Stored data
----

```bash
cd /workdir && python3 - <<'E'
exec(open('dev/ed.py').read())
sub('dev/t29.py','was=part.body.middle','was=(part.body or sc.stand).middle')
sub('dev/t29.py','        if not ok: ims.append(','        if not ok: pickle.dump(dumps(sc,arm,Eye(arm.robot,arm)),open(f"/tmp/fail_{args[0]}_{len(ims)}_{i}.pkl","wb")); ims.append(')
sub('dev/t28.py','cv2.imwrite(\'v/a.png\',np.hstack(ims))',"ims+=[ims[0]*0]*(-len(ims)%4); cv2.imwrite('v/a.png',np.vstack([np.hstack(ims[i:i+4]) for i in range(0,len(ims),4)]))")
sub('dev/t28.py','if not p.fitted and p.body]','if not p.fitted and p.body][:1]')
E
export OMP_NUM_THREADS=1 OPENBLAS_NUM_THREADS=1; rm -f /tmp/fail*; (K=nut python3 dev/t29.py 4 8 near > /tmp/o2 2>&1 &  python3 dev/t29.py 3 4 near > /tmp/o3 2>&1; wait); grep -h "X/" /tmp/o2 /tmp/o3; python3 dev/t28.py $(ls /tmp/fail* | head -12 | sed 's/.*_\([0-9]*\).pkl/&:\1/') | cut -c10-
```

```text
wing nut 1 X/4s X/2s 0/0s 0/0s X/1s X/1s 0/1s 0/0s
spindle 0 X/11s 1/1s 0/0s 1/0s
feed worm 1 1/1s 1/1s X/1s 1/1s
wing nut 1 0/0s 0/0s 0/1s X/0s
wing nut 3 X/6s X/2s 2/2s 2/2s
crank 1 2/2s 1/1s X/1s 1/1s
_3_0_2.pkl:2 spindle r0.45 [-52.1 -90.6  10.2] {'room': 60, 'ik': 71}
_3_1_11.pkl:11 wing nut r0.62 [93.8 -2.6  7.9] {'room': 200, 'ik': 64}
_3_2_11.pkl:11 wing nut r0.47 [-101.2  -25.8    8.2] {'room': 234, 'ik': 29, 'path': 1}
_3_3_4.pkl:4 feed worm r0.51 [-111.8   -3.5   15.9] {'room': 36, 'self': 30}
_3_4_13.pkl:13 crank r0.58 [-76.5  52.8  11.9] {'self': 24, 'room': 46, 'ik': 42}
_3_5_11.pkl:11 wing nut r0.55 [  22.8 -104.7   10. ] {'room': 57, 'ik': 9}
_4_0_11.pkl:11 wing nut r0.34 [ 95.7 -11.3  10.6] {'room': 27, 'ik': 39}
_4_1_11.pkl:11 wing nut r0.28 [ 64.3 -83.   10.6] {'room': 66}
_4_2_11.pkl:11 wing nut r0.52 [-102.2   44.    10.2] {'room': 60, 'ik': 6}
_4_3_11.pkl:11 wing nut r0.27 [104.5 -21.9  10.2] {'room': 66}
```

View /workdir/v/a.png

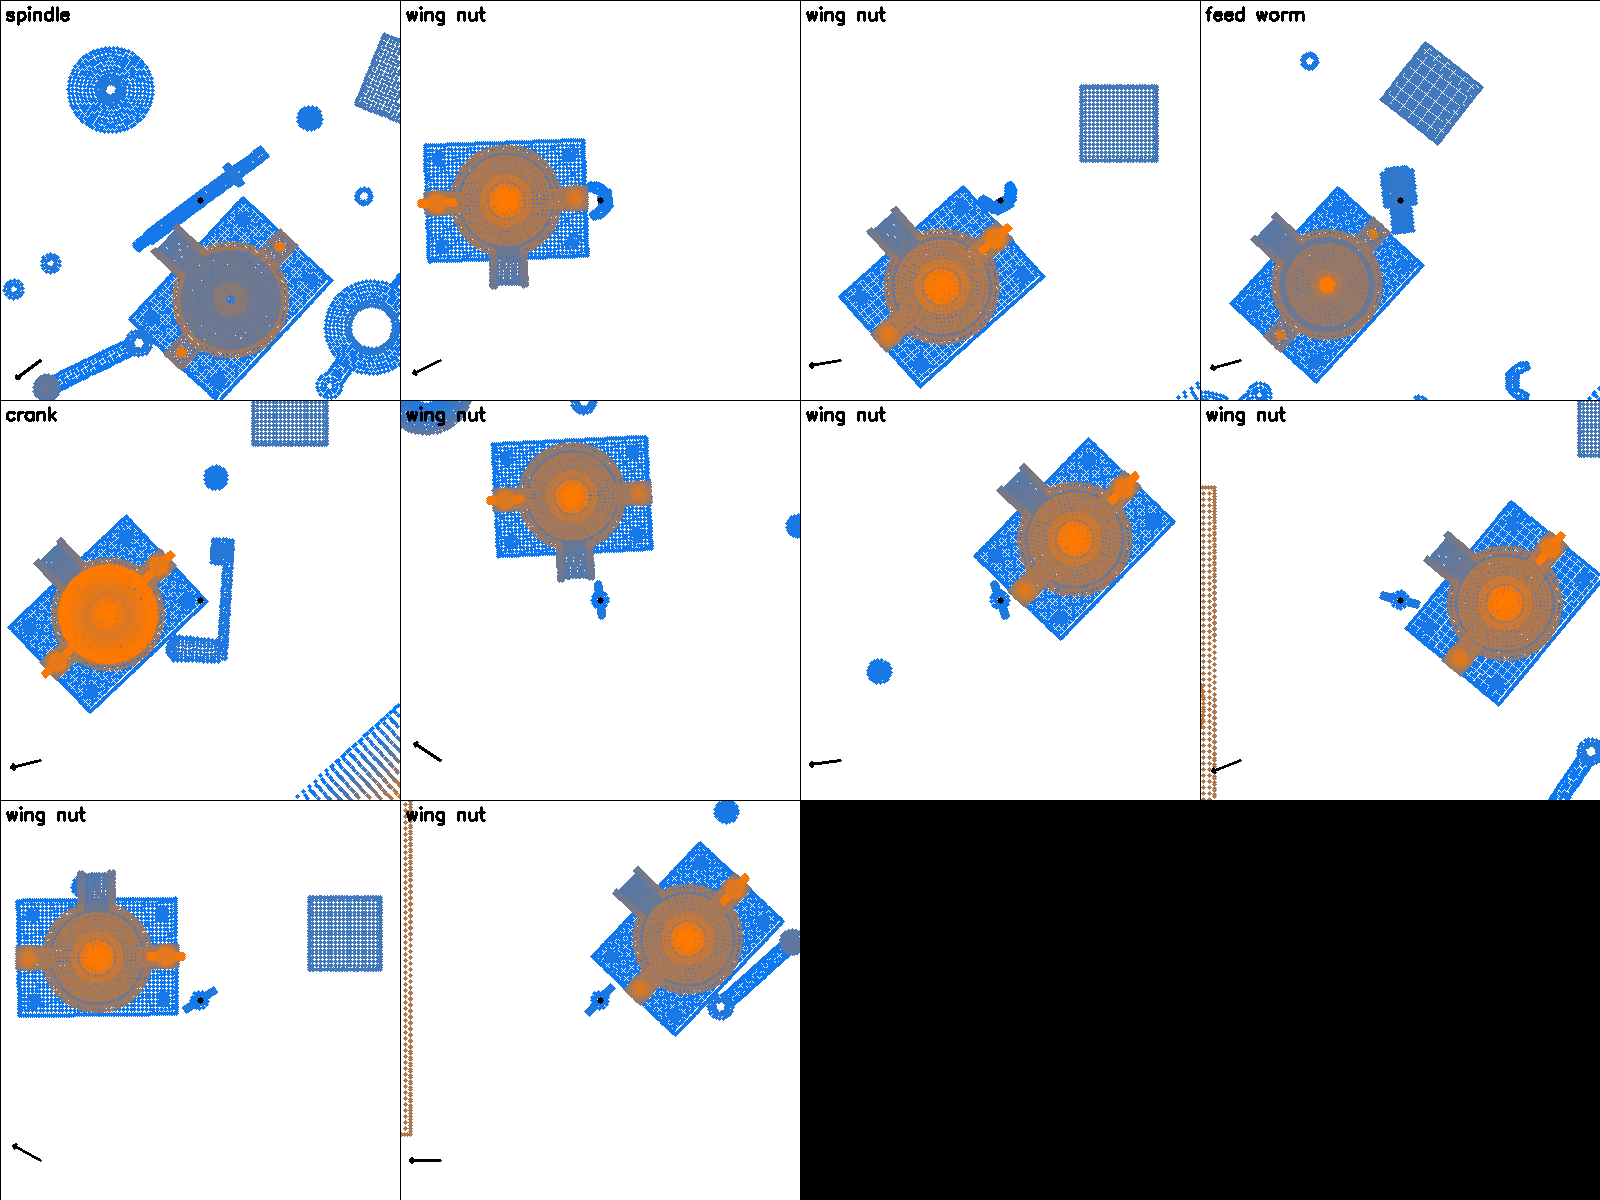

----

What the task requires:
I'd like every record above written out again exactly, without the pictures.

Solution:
```bash
cd /workdir && python3 - <<'E'
exec(open('dev/ed.py').read())
sub('dev/t29.py','was=part.body.middle','was=(part.body or sc.stand).middle')
sub('dev/t29.py','        if not ok: ims.append(','        if not ok: pickle.dump(dumps(sc,arm,Eye(arm.robot,arm)),open(f"/tmp/fail_{args[0]}_{len(ims)}_{i}.pkl","wb")); ims.append(')
sub('dev/t28.py','cv2.imwrite(\'v/a.png\',np.hstack(ims))',"ims+=[ims[0]*0]*(-len(ims)%4); cv2.imwrite('v/a.png',np.vstack([np.hstack(ims[i:i+4]) for i in range(0,len(ims),4)]))")
sub('dev/t28.py','if not p.fitted and p.body]','if not p.fitted and p.body][:1]')
E
export OMP_NUM_THREADS=1 OPENBLAS_NUM_THREADS=1; rm -f /tmp/fail*; (K=nut python3 dev/t29.py 4 8 near > /tmp/o2 2>&1 &  python3 dev/t29.py 3 4 near > /tmp/o3 2>&1; wait); grep -h "X/" /tmp/o2 /tmp/o3; python3 dev/t28.py $(ls /tmp/fail* | head -12 | sed 's/.*_\([0-9]*\).pkl/&:\1/') | cut -c10-
```

```text
wing nut 1 X/4s X/2s 0/0s 0/0s X/1s X/1s 0/1s 0/0s
spindle 0 X/11s 1/1s 0/0s 1/0s
feed worm 1 1/1s 1/1s X/1s 1/1s
wing nut 1 0/0s 0/0s 0/1s X/0s
wing nut 3 X/6s X/2s 2/2s 2/2s
crank 1 2/2s 1/1s X/1s 1/1s
_3_0_2.pkl:2 spindle r0.45 [-52.1 -90.6  10.2] {'room': 60, 'ik': 71}
_3_1_11.pkl:11 wing nut r0.62 [93.8 -2.6  7.9] {'room': 200, 'ik': 64}
_3_2_11.pkl:11 wing nut r0.47 [-101.2  -25.8    8.2] {'room': 234, 'ik': 29, 'path': 1}
_3_3_4.pkl:4 feed worm r0.51 [-111.8   -3.5   15.9] {'room': 36, 'self': 30}
_3_4_13.pkl:13 crank r0.58 [-76.5  52.8  11.9] {'self': 24, 'room': 46, 'ik': 42}
_3_5_11.pkl:11 wing nut r0.55 [  22.8 -104.7   10. ] {'room': 57, 'ik': 9}
_4_0_11.pkl:11 wing nut r0.34 [ 95.7 -11.3  10.6] {'room': 27, 'ik': 39}
_4_1_11.pkl:11 wing nut r0.28 [ 64.3 -83.   10.6] {'room': 66}
_4_2_11.pkl:11 wing nut r0.52 [-102.2   44.    10.2] {'room': 60, 'ik': 6}
_4_3_11.pkl:11 wing nut r0.27 [104.5 -21.9  10.2] {'room': 66}
```

View /workdir/v/a.png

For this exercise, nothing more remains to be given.